The incidence of ischaemic heart disease, symptomatic rib fracture and symptomatic lung fibrosis was low at this stage during follow-up, and balanced between the schedules (). In the 41·6 Gy group, there was one case of pneumonitis 9 months after treatment and one patient who developed mild symptoms and signs of brachial plexopathy 2 years after treatment. Two patients (both 50 Gy in 25 fractions) experienced an unusually marked acute skin reaction during their radiotherapy treatment, culminating in extensive moist desquamation. Neither of these patients had received adjuvant chemotherapy.

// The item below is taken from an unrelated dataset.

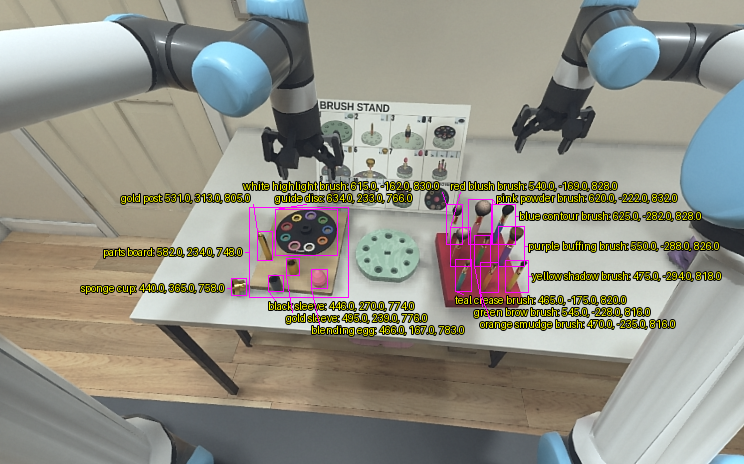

Incidence of ischaemic heart disease, symptomatic rib fracture, and symptomatic lung fibrosis according to fractionation schedule
There were 26 patients (1·2%) with contralateral breast cancer (13 after 50 Gy [1·7%], five after 41·6 Gy [0·7%], eight after 39 Gy [1·1%]), and 44 patients (2·0%) had other second primary cancers (15 after 50 Gy [0·7%], ten after 41·6 Gy [0·4%], 19 after 39 Gy [0·8%]), the most frequent being lung (six), ovarian (six), renal (four), and colorectal (four). The remaining 24 incidences of second primary cancers consisted of one or two cases of several different types.
When all patients in the RMH/GOC trial (1410 patients) and START Trial A (2236) were included in a meta-analysis, the unadjusted estimate of the α/β value for local-regional relapse was 4·1 Gy (95% CI 0·9–7·4). Adjusting for known prognostic factors (age, chemotherapy, tamoxifen, lymphatic radiotherapy, type of primary surgery, boost, and pathological tumour size) gave an adjusted α/β value for local-regional relapse of 4·6 Gy (95% CI 1·1–8·1). Including all the 1202 RMH/GOC trial and 1055 START Trial A patients with available photographic assessment data in a meta-analysis, the unadjusted estimate of the α/β value for any change in breast appearance was 3·6 Gy (95% CI 2·4–4·9). Adjusting for age, chemotherapy, tamoxifen, breast size, and surgical deficit gave an adjusted α/β value of 3·4 Gy (95% CI 2·3–4·5).